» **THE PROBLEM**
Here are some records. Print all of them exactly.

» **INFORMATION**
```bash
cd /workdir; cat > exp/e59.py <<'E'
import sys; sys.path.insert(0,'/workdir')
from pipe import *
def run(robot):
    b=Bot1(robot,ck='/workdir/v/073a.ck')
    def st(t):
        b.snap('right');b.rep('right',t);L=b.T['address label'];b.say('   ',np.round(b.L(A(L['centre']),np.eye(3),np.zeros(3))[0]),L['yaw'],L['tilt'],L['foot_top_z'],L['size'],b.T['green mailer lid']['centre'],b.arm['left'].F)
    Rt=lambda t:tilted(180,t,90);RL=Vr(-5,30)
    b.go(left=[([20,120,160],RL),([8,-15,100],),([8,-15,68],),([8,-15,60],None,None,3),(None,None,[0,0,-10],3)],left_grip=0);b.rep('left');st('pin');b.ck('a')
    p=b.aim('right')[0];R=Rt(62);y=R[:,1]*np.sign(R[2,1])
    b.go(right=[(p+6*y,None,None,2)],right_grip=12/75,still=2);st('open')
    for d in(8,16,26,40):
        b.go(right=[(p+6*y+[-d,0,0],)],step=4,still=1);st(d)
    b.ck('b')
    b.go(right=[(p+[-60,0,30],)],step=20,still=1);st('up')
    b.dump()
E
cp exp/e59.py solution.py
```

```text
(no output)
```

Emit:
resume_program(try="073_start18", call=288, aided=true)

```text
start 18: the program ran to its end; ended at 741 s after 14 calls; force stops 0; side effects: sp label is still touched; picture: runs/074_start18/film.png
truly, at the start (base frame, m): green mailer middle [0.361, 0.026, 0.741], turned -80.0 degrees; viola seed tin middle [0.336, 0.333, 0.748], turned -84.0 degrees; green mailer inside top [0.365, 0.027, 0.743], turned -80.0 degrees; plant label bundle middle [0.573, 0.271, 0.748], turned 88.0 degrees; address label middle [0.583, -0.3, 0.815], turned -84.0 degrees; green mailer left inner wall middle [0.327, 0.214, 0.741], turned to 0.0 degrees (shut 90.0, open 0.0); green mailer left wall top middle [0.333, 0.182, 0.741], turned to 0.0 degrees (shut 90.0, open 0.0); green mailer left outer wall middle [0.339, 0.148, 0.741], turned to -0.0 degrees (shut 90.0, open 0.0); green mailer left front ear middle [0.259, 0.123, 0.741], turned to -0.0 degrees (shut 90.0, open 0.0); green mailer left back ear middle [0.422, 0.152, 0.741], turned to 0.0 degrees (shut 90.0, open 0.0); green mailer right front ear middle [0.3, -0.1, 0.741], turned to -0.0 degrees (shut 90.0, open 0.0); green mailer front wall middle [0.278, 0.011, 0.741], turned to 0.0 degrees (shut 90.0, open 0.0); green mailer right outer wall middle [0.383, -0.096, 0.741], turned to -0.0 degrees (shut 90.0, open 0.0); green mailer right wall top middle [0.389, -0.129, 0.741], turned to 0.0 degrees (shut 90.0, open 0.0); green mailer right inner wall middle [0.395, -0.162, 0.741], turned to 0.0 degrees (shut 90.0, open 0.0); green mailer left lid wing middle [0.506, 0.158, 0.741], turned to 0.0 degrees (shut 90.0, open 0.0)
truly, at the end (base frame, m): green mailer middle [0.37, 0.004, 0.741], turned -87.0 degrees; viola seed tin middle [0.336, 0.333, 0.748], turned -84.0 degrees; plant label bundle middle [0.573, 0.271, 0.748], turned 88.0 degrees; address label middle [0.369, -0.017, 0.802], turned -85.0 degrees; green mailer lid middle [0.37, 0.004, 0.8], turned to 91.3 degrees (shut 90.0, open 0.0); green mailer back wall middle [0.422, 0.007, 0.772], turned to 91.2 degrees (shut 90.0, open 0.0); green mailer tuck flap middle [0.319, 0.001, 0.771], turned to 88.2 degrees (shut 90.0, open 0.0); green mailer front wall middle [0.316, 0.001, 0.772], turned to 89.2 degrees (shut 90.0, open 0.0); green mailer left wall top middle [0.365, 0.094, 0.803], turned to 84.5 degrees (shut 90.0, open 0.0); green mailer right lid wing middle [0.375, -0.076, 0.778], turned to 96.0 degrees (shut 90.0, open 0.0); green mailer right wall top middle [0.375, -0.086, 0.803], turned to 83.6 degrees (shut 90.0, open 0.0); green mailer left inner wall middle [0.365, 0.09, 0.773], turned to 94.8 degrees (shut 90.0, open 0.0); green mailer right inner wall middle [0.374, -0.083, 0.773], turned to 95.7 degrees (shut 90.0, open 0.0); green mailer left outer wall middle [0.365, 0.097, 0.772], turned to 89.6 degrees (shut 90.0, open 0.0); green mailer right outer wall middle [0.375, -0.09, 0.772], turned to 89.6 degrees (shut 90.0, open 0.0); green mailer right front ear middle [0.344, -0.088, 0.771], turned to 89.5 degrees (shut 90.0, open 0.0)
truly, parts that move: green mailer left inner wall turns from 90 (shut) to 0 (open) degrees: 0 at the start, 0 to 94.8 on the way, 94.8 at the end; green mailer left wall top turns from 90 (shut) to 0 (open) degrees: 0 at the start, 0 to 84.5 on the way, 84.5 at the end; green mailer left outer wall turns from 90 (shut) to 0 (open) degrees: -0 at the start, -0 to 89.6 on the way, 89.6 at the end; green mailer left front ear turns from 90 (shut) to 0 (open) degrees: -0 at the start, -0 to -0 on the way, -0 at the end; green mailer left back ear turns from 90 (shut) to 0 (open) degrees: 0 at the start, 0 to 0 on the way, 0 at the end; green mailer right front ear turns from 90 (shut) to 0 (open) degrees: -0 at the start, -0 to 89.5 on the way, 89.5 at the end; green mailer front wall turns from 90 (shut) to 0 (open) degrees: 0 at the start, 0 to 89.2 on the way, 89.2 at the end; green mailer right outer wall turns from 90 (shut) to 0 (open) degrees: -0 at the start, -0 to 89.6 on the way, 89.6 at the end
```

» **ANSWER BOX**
```bash
cd /workdir; cat > exp/e59.py <<'E'
import sys; sys.path.insert(0,'/workdir')
from pipe import *
def run(robot):
    b=Bot1(robot,ck='/workdir/v/073a.ck')
    def st(t):
        b.snap('right');b.rep('right',t);L=b.T['address label'];b.say('   ',np.round(b.L(A(L['centre']),np.eye(3),np.zeros(3))[0]),L['yaw'],L['tilt'],L['foot_top_z'],L['size'],b.T['green mailer lid']['centre'],b.arm['left'].F)
    Rt=lambda t:tilted(180,t,90);RL=Vr(-5,30)
    b.go(left=[([20,120,160],RL),([8,-15,100],),([8,-15,68],),([8,-15,60],None,None,3),(None,None,[0,0,-10],3)],left_grip=0);b.rep('left');st('pin');b.ck('a')
    p=b.aim('right')[0];R=Rt(62);y=R[:,1]*np.sign(R[2,1])
    b.go(right=[(p+6*y,None,None,2)],right_grip=12/75,still=2);st('open')
    for d in(8,16,26,40):
        b.go(right=[(p+6*y+[-d,0,0],)],step=4,still=1);st(d)
    b.ck('b')
    b.go(right=[(p+[-60,0,30],)],step=20,still=1);st('up')
    b.dump()
E
cp exp/e59.py solution.py
```

```text
(no output)
```

Emit:
resume_program(try="073_start18", call=288, aided=true)

```text
start 18: the program ran to its end; ended at 741 s after 14 calls; force stops 0; side effects: sp label is still touched; picture: runs/074_start18/film.png
truly, at the start (base frame, m): green mailer middle [0.361, 0.026, 0.741], turned -80.0 degrees; viola seed tin middle [0.336, 0.333, 0.748], turned -84.0 degrees; green mailer inside top [0.365, 0.027, 0.743], turned -80.0 degrees; plant label bundle middle [0.573, 0.271, 0.748], turned 88.0 degrees; address label middle [0.583, -0.3, 0.815], turned -84.0 degrees; green mailer left inner wall middle [0.327, 0.214, 0.741], turned to 0.0 degrees (shut 90.0, open 0.0); green mailer left wall top middle [0.333, 0.182, 0.741], turned to 0.0 degrees (shut 90.0, open 0.0); green mailer left outer wall middle [0.339, 0.148, 0.741], turned to -0.0 degrees (shut 90.0, open 0.0); green mailer left front ear middle [0.259, 0.123, 0.741], turned to -0.0 degrees (shut 90.0, open 0.0); green mailer left back ear middle [0.422, 0.152, 0.741], turned to 0.0 degrees (shut 90.0, open 0.0); green mailer right front ear middle [0.3, -0.1, 0.741], turned to -0.0 degrees (shut 90.0, open 0.0); green mailer front wall middle [0.278, 0.011, 0.741], turned to 0.0 degrees (shut 90.0, open 0.0); green mailer right outer wall middle [0.383, -0.096, 0.741], turned to -0.0 degrees (shut 90.0, open 0.0); green mailer right wall top middle [0.389, -0.129, 0.741], turned to 0.0 degrees (shut 90.0, open 0.0); green mailer right inner wall middle [0.395, -0.162, 0.741], turned to 0.0 degrees (shut 90.0, open 0.0); green mailer left lid wing middle [0.506, 0.158, 0.741], turned to 0.0 degrees (shut 90.0, open 0.0)
truly, at the end (base frame, m): green mailer middle [0.37, 0.004, 0.741], turned -87.0 degrees; viola seed tin middle [0.336, 0.333, 0.748], turned -84.0 degrees; plant label bundle middle [0.573, 0.271, 0.748], turned 88.0 degrees; address label middle [0.369, -0.017, 0.802], turned -85.0 degrees; green mailer lid middle [0.37, 0.004, 0.8], turned to 91.3 degrees (shut 90.0, open 0.0); green mailer back wall middle [0.422, 0.007, 0.772], turned to 91.2 degrees (shut 90.0, open 0.0); green mailer tuck flap middle [0.319, 0.001, 0.771], turned to 88.2 degrees (shut 90.0, open 0.0); green mailer front wall middle [0.316, 0.001, 0.772], turned to 89.2 degrees (shut 90.0, open 0.0); green mailer left wall top middle [0.365, 0.094, 0.803], turned to 84.5 degrees (shut 90.0, open 0.0); green mailer right lid wing middle [0.375, -0.076, 0.778], turned to 96.0 degrees (shut 90.0, open 0.0); green mailer right wall top middle [0.375, -0.086, 0.803], turned to 83.6 degrees (shut 90.0, open 0.0); green mailer left inner wall middle [0.365, 0.09, 0.773], turned to 94.8 degrees (shut 90.0, open 0.0); green mailer right inner wall middle [0.374, -0.083, 0.773], turned to 95.7 degrees (shut 90.0, open 0.0); green mailer left outer wall middle [0.365, 0.097, 0.772], turned to 89.6 degrees (shut 90.0, open 0.0); green mailer right outer wall middle [0.375, -0.09, 0.772], turned to 89.6 degrees (shut 90.0, open 0.0); green mailer right front ear middle [0.344, -0.088, 0.771], turned to 89.5 degrees (shut 90.0, open 0.0)
truly, parts that move: green mailer left inner wall turns from 90 (shut) to 0 (open) degrees: 0 at the start, 0 to 94.8 on the way, 94.8 at the end; green mailer left wall top turns from 90 (shut) to 0 (open) degrees: 0 at the start, 0 to 84.5 on the way, 84.5 at the end; green mailer left outer wall turns from 90 (shut) to 0 (open) degrees: -0 at the start, -0 to 89.6 on the way, 89.6 at the end; green mailer left front ear turns from 90 (shut) to 0 (open) degrees: -0 at the start, -0 to -0 on the way, -0 at the end; green mailer left back ear turns from 90 (shut) to 0 (open) degrees: 0 at the start, 0 to 0 on the way, 0 at the end; green mailer right front ear turns from 90 (shut) to 0 (open) degrees: -0 at the start, -0 to 89.5 on the way, 89.5 at the end; green mailer front wall turns from 90 (shut) to 0 (open) degrees: 0 at the start, 0 to 89.2 on the way, 89.2 at the end; green mailer right outer wall turns from 90 (shut) to 0 (open) degrees: -0 at the start, -0 to 89.6 on the way, 89.6 at the end
```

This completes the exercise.